Эзекиль, мой Эзекиль: древний старик, лысый, как яйцо, скалящий три своих канареечно-желтых зуба в вечной усмешке, он сидел, бывало, на корточках у традиционного открытого очага и отгонял дым древесного угля соломенной раковиной-опахалом. В своем деле он был настоящий артист, что признавали все, кто ел его кушанья, секретные рецепты приготовления которых он записывал медленной, трясущейся рукой в тетрадки с зелеными обложками, хранившиеся у него в сундуке под замком – как изумруды. Он был настоящий архивист, наш Эзекиль, ибо его клеенчато-бумажная сокровищница содержала не только рецепты, но и отчеты о трапезах – полные отчеты за все долгие годы его службы о том, что, кому и по какому случаю было подано. Во время моего затворнического детства (о котором я еще скажу) я много часов провел с ним рядом, учась делать одной рукой то, что он делал двумя, и одновременно изучая нашу семейную историю, как она отразилась в еде, различая моменты напряжения по отметкам на полях о том, что съедено очень мало, и смутно догадываясь, какие яростные сцены стояли за лаконичным: «разлито». Счастливые мгновения также были различимы – по кратким записям о винах, пирожных и других особых заказах, о любимых блюдах, готовившихся детям в качестве поощрения за хорошие отметки, о званых вечерах, которыми отмечались успехи в бизнесе и живописи.
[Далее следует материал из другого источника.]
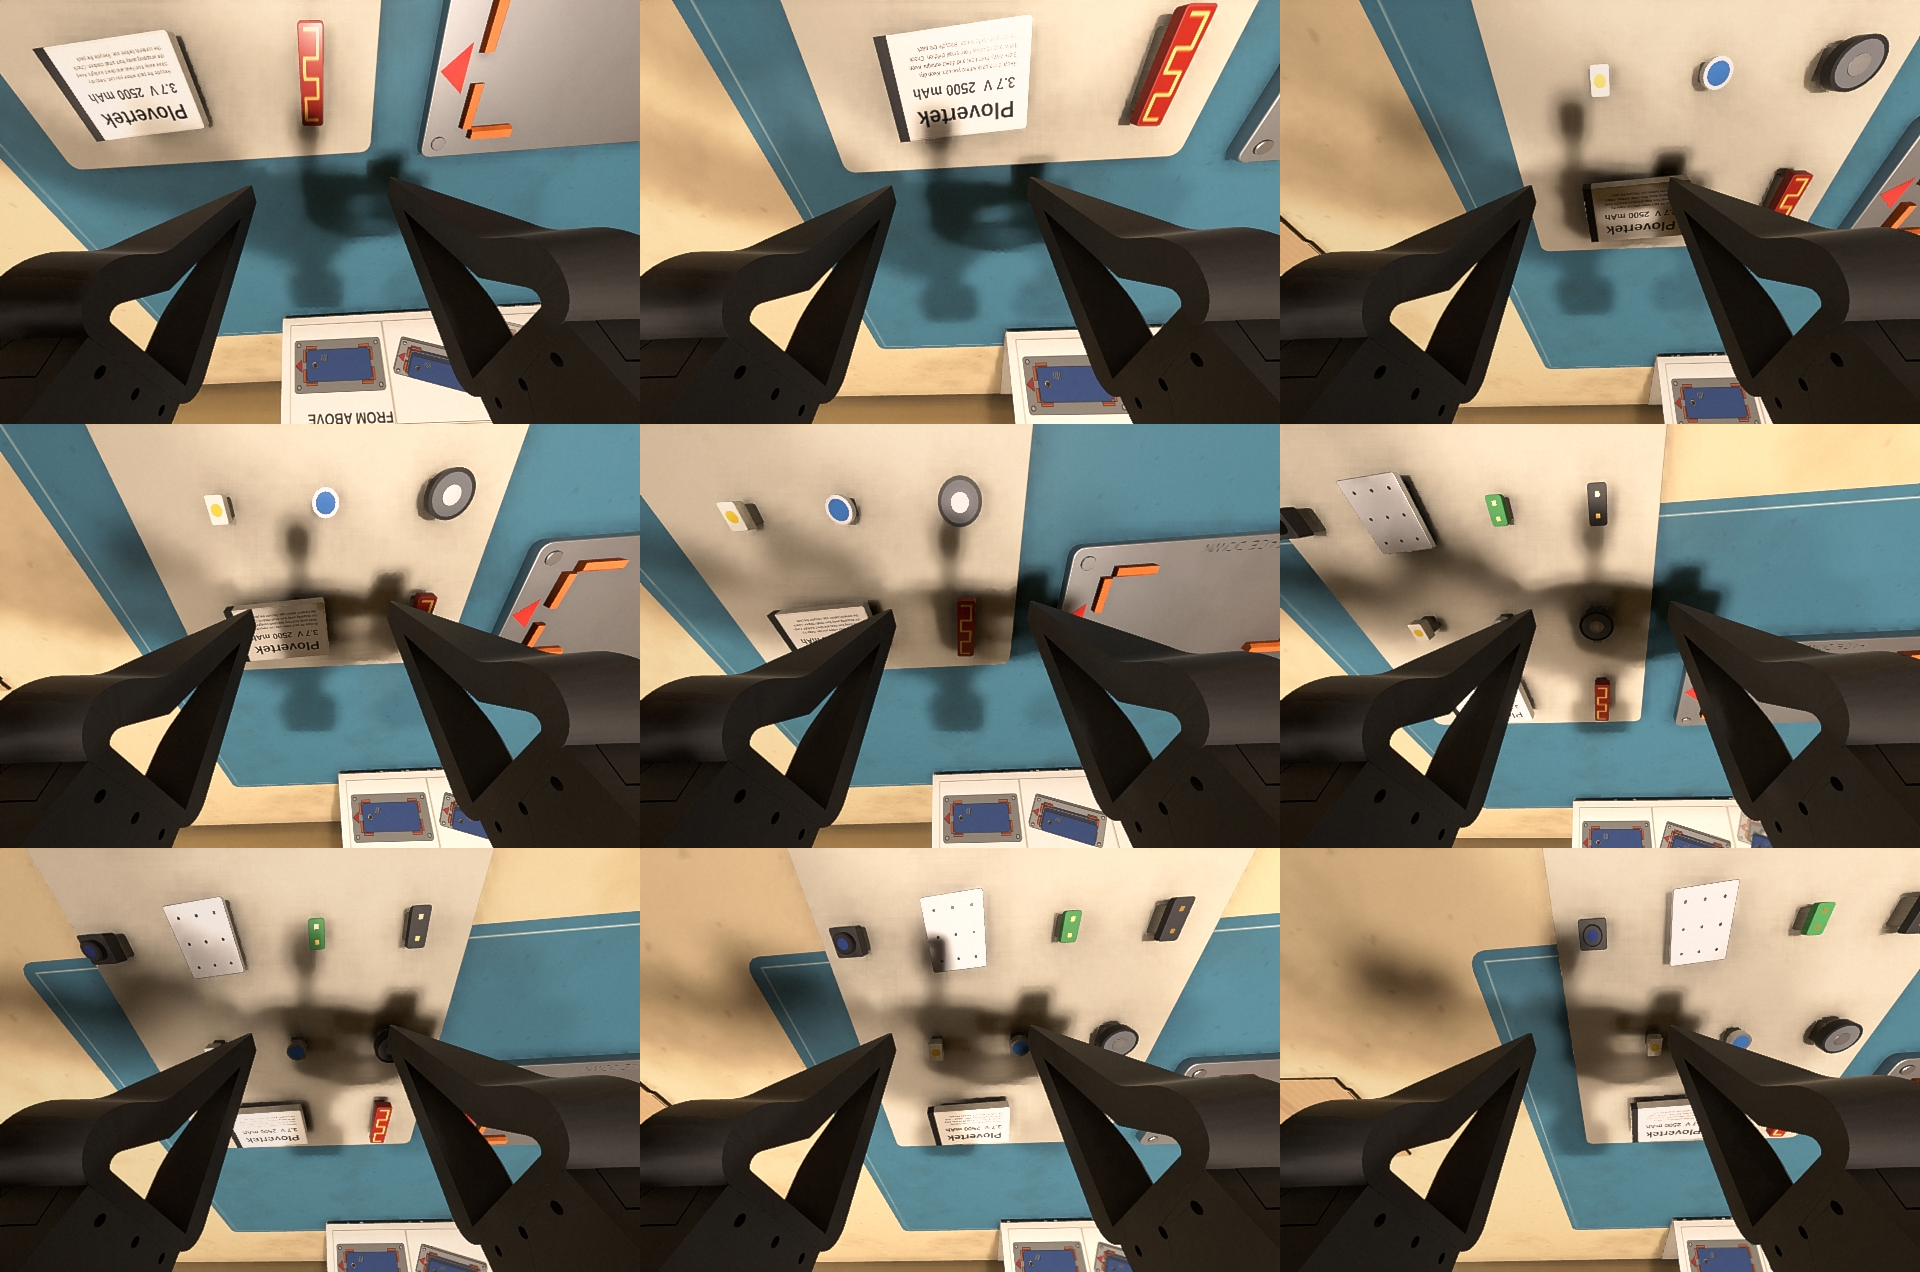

Само собой, пищевые предпочтения, как и другие проявления нашей натуры, на своем шифрованном языке говорят о нас многое. О чем, к примеру, могут свидетельствовать дружная ненависть моих сестер к баклажанам или моя страстная любовь к означенному овощу? Что стоит за тем, что отец всегда требовал баранину или курятину на косточке, а мать ела исключительно бескостное мясо? Но я должен оставить все эти тайны в стороне и сообщить, что, изучив тетрадь, относящуюся к периоду, о котором идет речь, я увидел, что Аурора вернулась в Бомбей лишь на третий день после скандала в Дели. Я слишком хорошо знаком с расписанием прямого почтового поезда Дели-Бомбей, чтобы проверять: поездка занимала две ночи и день, стало быть, одну ночь она провела не в поезде. «Кто-то, видно, в Дели пригласил мадам на угощение», – скорбно прокомментировал Эзекиль ее задержку. Это прозвучало как слова мужчины, пытающегося оправдать измену ветреной возлюбленной.
Кто-то пригласил... какое пряное блюдо отведала Аурора Зогойби вдалеке от дома? Какая, грубо говоря, каша могла там завариться? Одной из слабостей моей матери было то, что обида и боль слишком часто рождали в ней бешеную злобу; и еще большей, на мой взгляд, слабостью – то, что позволив себе роскошь прийти в ярость, она затем чувствовала сильнейший прилив виноватой симпатии к ее объекту. Словно добрые чувства могли излиться лишь вдогонку за губительным потоком желчи.
За девять месяцев до моего появления на свет случилась эта подозрительная ночь. Но презумпция невиновности – замечательное правило, и я не могу инкриминировать что-либо Ауроре и покойному великому деятелю. Может быть, всему этому есть другое, вполне невинное объяснение. Детям не суждено до конца понять, почему их родители совершают те или иные поступки.
Каким тщеславием с моей стороны было бы претендовать на происхождение – пусть даже незаконное – от столь славного отца! Читатель, я хотел лишь выразить некое недоумение, но успокойтесь: я ничего не утверждаю. И остаюсь верным прежней версии, согласно которой я был зачат на указанной выше станции в холмах, после чего все дальнейшее пошло с определенным отклонением от биологических норм. И поверьте, это не выдумка, покрывающая чью-то вину.
В 1957 году Джавахарлалу Неру было шестьдесят семь лет; моей матери тридцать два. Они никогда больше не встречались; также никогда великий деятель больше не ездил в Англию, где жила жена другого великого деятеля.